Click Run quick anomaly scan to fit an IsolationForest model (100 estimators, 1% contamination) on a random sample of up to 2,000 rows using all numeric columns. The app reports the approximate number of outliers detected in the top 1% of anomaly scores and displays a histogram of anomaly score values across the sample.
The Quick Anomaly Scan uses a lightweight IsolationForest fitted only on the EDA sample — it is independent of the trained threat detection model. Use it for a fast sense-check of data quality and outlier prevalence, not as a substitute for the full detection pipeline.

Target column detection

ThreatDetect automatically checks your column names for any of the following: is_malicious, malicious, label, target, is_threat, threat. The first matching column is designated as the target, and the app:
  1. Displays its value counts (so you can see class balance at a glance).

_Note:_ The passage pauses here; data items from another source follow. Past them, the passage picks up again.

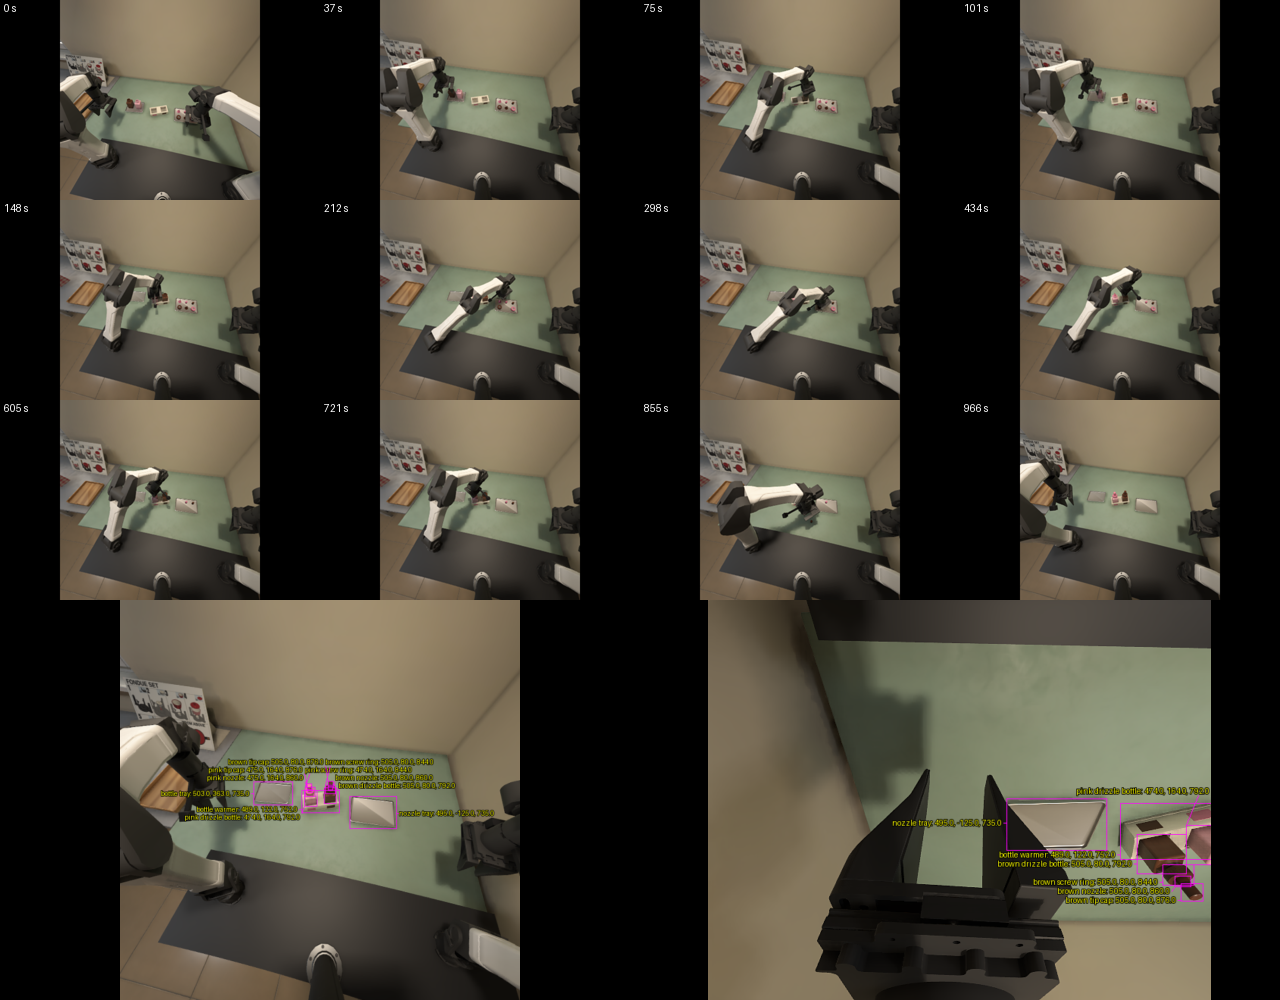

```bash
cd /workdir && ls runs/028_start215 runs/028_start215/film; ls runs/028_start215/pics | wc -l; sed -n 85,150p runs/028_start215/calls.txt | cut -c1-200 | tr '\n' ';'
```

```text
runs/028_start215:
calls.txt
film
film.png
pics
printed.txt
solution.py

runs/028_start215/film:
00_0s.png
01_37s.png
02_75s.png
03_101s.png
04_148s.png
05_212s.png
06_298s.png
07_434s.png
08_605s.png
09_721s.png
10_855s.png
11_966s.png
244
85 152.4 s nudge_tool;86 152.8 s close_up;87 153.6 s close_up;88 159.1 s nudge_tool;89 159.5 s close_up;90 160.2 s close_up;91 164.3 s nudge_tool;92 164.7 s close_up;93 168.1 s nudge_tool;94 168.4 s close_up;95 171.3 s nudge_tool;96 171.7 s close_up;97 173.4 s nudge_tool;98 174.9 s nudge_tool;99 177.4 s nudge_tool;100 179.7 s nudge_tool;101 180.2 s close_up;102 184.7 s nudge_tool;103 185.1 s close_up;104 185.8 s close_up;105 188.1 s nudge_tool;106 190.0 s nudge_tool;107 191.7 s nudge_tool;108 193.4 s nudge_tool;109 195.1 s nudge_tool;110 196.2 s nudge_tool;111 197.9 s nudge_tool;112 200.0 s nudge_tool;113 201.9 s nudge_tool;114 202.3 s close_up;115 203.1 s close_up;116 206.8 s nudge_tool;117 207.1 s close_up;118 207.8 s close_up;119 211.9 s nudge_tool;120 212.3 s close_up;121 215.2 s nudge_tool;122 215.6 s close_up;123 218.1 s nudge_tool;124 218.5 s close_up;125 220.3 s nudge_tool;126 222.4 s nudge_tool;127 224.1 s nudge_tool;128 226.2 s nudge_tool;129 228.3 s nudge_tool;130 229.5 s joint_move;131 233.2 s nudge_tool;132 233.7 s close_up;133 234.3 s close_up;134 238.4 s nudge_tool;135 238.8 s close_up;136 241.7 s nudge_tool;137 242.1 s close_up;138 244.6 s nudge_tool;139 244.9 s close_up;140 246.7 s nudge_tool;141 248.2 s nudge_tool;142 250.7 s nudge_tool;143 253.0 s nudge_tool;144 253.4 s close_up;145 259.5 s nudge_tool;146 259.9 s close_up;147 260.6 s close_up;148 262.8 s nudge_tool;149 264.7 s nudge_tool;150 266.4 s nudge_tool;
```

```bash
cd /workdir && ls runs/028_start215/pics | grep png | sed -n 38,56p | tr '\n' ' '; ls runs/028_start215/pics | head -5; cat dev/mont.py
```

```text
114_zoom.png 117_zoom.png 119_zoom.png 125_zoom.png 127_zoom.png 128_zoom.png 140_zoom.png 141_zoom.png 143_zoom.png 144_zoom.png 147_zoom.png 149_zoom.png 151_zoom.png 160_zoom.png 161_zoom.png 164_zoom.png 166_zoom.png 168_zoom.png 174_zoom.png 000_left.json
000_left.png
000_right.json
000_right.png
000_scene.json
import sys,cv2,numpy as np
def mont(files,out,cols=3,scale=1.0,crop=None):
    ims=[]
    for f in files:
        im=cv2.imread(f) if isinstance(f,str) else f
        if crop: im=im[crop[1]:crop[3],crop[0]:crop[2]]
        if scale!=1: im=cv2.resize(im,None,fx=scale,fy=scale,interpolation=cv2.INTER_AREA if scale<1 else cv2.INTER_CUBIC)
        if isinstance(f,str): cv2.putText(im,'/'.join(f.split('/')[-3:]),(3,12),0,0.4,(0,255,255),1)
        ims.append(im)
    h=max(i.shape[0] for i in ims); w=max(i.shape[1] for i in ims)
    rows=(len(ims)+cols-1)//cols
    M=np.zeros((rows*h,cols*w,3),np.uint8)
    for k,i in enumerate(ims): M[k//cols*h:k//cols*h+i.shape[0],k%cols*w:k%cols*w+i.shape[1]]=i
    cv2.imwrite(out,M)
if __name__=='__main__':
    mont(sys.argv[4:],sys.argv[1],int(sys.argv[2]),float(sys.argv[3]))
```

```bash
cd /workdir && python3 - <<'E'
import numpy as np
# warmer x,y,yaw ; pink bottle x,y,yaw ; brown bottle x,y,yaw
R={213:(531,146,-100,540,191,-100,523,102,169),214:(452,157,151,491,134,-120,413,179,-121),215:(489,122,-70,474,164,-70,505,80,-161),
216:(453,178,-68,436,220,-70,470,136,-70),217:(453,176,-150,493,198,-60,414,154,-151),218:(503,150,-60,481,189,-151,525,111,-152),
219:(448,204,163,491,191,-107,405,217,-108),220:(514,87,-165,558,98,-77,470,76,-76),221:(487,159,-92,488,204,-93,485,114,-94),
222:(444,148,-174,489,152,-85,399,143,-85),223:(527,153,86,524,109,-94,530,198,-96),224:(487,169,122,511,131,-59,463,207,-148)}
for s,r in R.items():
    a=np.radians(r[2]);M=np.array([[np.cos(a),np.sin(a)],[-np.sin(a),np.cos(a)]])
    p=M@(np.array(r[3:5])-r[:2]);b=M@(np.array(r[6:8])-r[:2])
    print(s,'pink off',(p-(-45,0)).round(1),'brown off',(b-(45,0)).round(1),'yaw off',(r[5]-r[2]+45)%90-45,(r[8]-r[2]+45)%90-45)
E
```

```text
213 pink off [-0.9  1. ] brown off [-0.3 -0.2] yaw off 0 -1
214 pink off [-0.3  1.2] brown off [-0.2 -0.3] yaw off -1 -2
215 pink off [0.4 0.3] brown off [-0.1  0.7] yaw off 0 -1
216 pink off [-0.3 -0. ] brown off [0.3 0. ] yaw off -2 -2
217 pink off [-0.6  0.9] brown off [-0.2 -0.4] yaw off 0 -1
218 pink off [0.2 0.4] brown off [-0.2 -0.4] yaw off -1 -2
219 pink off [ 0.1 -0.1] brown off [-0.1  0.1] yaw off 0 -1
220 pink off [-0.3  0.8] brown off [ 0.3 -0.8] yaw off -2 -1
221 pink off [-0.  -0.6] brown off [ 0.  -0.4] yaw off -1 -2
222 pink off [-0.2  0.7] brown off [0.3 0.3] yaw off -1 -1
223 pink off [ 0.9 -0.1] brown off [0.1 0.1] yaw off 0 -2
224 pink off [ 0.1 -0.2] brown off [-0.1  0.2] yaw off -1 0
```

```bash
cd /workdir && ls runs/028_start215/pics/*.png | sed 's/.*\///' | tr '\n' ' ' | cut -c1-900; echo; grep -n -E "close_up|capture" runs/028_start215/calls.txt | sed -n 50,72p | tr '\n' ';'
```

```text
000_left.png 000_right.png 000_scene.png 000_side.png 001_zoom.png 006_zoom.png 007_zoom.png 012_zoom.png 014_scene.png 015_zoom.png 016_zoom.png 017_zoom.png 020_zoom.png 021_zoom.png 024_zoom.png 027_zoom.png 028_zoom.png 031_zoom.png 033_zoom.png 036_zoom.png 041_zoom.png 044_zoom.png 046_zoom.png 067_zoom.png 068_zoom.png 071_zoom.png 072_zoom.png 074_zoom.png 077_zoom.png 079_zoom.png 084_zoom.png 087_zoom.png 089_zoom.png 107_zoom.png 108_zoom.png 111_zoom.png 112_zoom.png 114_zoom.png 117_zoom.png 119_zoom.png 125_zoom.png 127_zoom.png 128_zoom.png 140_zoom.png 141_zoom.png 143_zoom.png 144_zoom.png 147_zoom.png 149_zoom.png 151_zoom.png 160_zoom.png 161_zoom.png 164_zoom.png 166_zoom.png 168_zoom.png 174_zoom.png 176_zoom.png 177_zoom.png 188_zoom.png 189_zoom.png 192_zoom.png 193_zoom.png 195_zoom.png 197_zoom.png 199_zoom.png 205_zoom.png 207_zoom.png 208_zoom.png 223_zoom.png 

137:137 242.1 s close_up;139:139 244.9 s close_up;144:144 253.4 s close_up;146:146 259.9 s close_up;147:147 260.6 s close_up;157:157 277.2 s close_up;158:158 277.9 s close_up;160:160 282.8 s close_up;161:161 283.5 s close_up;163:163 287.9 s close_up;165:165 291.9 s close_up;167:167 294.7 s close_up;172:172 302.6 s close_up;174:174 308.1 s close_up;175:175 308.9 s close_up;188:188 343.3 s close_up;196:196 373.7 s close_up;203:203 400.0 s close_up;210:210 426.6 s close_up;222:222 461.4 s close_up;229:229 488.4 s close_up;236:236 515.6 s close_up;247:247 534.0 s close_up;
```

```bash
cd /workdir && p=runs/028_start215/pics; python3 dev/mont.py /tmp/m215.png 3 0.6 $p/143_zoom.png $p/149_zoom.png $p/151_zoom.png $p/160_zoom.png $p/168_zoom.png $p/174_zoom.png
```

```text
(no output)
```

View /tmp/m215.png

  2. Uses it as the default hue option in the Scatter / Relationship Explorer.
  3. Shows correlations with the target in the Correlation Matrix section.
If none of these column names are present, the app skips target-specific analysis silently. You can still use all other EDA tools on your data.
If your binary label column uses a name not in the auto-detection list, the target-specific panels will not appear. You can still explore all features manually. To take full advantage of the target correlation panel, rename your column to one of the supported names before uploading.
Yes. All EDA tools — distributions, scatter explorer, correlation matrix, categorical counts, and anomaly scan — work with any tabular CSV regardless of whether a target column is present. Only the target-specific sub-panels are skipped when no recognised target column is found.
The app has no hard row limit for EDA. However, the Quick Anomaly Scan samples at most 2,000 rows for performance reasons, and the SHAP tools on other pages sample at most 100 records. Very large files may cause slower rendering of charts in your browser.